18.06.–24.07.1988

"the photo-booklets that are the reason for this exhibition will be shown as provisional booklets containing original photos in transparent covers and as three printed and published booklets - indicating a series. these are not to be viewed as catalogues with photo illustrations, but as the valid form of publication. i have been thematising the connection between two photos for 15 years, using the fundamental condition of a book - in which two pages are always visible - as the point of departure, and i identify the page with the photo. i refer this practice each time to superficial theorems, in earlier times to the assertion of a film-editing model, the smallest unit in film (thematising the movement between two photos), later to that of the ornament, not to be confused with decoration or embellishment or reduced to rapport, but made pointed, in the sense of Semper, to the origin of the ornament, the seam. the ornament is the trace of a criminal movement, which will lead, as a model, the murderer back to the crime

having the crime in mind he paced to the horse, rode to her, struck her with a sword, time passed the corpse grew tender.

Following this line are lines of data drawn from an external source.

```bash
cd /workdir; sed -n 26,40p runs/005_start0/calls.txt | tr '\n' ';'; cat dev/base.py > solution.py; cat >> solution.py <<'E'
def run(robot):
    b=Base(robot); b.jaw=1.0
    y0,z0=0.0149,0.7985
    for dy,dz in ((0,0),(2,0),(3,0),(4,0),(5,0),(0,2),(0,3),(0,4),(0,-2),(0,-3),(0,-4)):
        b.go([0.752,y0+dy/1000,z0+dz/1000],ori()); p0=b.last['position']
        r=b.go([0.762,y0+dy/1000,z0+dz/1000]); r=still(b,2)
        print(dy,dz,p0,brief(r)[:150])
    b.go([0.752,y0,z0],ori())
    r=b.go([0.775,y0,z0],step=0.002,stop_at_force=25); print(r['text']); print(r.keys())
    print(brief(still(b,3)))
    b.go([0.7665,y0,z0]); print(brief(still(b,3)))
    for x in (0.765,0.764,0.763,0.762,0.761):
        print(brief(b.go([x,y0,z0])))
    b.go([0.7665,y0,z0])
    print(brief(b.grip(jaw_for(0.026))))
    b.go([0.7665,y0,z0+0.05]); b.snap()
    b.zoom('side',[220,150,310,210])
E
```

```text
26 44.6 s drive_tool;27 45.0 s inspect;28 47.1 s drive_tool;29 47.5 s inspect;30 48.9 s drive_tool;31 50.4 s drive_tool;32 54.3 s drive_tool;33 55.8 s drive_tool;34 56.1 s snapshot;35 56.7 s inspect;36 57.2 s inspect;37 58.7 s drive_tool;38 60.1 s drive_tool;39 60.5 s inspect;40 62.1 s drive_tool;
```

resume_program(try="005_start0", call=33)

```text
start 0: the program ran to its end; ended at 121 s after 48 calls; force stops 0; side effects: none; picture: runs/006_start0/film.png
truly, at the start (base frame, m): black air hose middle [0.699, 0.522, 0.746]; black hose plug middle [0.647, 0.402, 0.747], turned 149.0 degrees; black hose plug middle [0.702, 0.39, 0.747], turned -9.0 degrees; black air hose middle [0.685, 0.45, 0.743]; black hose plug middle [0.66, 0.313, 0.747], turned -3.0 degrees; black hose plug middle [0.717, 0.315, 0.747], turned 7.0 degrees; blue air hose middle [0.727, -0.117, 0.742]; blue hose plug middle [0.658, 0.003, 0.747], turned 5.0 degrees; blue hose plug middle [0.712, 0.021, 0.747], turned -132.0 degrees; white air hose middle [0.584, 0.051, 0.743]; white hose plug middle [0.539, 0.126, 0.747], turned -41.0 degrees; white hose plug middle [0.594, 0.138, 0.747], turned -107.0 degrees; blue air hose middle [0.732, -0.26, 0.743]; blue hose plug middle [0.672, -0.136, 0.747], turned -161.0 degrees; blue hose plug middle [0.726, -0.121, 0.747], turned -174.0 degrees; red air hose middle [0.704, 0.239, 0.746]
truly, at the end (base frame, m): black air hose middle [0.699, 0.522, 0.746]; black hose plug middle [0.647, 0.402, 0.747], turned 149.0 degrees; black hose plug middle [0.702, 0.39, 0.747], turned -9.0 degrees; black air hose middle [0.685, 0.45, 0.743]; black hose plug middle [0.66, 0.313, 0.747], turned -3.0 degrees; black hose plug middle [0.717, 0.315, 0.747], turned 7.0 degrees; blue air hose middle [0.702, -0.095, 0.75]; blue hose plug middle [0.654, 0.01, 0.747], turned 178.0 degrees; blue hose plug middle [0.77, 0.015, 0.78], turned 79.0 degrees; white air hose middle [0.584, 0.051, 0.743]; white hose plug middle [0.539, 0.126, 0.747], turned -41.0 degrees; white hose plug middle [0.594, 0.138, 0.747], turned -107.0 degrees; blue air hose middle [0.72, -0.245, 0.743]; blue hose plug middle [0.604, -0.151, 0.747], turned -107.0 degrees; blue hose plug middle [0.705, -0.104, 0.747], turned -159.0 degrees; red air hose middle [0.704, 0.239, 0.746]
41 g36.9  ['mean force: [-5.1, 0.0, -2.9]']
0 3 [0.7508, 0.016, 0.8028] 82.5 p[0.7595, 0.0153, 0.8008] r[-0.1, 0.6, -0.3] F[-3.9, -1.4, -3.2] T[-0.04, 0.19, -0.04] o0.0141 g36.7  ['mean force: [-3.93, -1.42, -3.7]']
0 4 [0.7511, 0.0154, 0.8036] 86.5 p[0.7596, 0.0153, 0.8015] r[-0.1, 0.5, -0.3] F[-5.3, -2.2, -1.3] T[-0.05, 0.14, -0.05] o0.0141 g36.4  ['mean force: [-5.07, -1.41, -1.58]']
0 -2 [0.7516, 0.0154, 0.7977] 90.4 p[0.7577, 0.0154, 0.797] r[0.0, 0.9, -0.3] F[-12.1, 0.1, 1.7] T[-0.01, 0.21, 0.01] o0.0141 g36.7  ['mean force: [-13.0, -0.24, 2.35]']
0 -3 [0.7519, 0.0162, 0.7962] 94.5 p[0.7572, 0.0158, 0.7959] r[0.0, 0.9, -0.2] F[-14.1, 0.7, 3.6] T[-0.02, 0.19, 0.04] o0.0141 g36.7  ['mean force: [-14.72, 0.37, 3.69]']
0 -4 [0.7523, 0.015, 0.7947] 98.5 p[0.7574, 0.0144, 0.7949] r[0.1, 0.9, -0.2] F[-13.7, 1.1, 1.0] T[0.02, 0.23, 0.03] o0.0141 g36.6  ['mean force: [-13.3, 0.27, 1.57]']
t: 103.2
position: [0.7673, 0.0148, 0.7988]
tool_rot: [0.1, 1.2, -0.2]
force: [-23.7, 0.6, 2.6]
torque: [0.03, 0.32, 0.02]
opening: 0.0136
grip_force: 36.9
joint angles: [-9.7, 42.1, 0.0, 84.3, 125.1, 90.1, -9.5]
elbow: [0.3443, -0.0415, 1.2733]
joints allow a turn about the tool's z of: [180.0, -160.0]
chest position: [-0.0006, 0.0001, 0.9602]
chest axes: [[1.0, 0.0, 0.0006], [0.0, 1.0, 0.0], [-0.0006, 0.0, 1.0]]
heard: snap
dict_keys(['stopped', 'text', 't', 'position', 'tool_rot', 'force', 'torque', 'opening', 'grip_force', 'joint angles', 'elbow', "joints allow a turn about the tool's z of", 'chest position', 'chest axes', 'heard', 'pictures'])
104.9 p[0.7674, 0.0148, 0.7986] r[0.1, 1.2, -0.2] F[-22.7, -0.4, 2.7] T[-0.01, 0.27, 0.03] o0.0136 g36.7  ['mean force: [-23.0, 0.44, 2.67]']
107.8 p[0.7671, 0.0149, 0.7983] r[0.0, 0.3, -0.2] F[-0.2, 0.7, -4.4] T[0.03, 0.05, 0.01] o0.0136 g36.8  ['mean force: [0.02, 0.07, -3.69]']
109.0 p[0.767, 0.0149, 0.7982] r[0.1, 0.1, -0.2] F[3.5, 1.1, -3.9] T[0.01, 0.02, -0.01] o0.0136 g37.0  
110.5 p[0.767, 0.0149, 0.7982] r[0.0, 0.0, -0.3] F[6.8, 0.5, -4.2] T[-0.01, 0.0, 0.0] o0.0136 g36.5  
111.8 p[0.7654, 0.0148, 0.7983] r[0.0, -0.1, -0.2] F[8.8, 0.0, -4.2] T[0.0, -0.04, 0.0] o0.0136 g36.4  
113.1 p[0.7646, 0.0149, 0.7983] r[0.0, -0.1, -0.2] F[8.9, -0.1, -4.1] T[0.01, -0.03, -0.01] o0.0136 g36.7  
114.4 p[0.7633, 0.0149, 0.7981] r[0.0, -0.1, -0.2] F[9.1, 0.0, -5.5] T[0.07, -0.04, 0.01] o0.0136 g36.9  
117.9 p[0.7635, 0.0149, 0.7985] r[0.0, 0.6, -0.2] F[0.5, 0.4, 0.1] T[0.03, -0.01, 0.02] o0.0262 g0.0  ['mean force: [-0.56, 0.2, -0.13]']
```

- drastic event - and later to the scene of the crime, a movement tending to be circular with a cut. linking two photos has shown itself to be purely ornamental work. the ornament is not a crime, but the trace helping to solve the crime. our crime is no longer pure as a model, but dispersed, atomised, omnipresent, perhaps to be called horror. the drawings express this theoretical circling and the circling of the explorer. the system is the result and the exhibition an indication of it. the individual drawings are results or sketches as results and the sketches point to painting, sculpture, photography. all in all, i like to say that drawings are sketches for photography. a good drawing contains the holes through which the viewer will fall. those exhibited now are from the period of october 1986 to the present. one and a half years certainly imply restriction. i would like to communicate the richness in this restriction."